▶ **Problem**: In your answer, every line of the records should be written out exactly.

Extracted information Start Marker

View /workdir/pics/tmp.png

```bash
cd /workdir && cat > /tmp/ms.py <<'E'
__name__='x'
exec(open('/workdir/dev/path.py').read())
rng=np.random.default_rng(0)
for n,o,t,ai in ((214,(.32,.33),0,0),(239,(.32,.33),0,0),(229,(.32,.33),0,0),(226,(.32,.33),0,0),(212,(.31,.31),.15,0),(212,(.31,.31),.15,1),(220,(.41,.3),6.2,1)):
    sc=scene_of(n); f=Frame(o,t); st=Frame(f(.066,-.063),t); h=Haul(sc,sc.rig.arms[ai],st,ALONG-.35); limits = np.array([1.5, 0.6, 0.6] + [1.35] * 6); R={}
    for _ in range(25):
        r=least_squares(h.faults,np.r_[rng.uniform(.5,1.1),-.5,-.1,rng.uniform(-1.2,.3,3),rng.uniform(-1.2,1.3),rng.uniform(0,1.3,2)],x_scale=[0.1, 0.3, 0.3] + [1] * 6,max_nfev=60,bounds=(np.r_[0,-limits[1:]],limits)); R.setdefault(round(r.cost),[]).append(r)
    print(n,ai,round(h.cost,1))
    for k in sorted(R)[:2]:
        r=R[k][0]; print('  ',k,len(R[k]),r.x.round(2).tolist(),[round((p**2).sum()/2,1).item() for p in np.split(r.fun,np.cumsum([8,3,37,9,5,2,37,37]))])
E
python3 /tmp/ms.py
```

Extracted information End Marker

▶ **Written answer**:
View /workdir/pics/tmp.png

```bash
cd /workdir && cat > /tmp/ms.py <<'E'
__name__='x'
exec(open('/workdir/dev/path.py').read())
rng=np.random.default_rng(0)
for n,o,t,ai in ((214,(.32,.33),0,0),(239,(.32,.33),0,0),(229,(.32,.33),0,0),(226,(.32,.33),0,0),(212,(.31,.31),.15,0),(212,(.31,.31),.15,1),(220,(.41,.3),6.2,1)):
    sc=scene_of(n); f=Frame(o,t); st=Frame(f(.066,-.063),t); h=Haul(sc,sc.rig.arms[ai],st,ALONG-.35); limits = np.array([1.5, 0.6, 0.6] + [1.35] * 6); R={}
    for _ in range(25):
        r=least_squares(h.faults,np.r_[rng.uniform(.5,1.1),-.5,-.1,rng.uniform(-1.2,.3,3),rng.uniform(-1.2,1.3),rng.uniform(0,1.3,2)],x_scale=[0.1, 0.3, 0.3] + [1] * 6,max_nfev=60,bounds=(np.r_[0,-limits[1:]],limits)); R.setdefault(round(r.cost),[]).append(r)
    print(n,ai,round(h.cost,1))
    for k in sorted(R)[:2]:
        r=R[k][0]; print('  ',k,len(R[k]),r.x.round(2).tolist(),[round((p**2).sum()/2,1).item() for p in np.split(r.fun,np.cumsum([8,3,37,9,5,2,37,37]))])
E
python3 /tmp/ms.py
```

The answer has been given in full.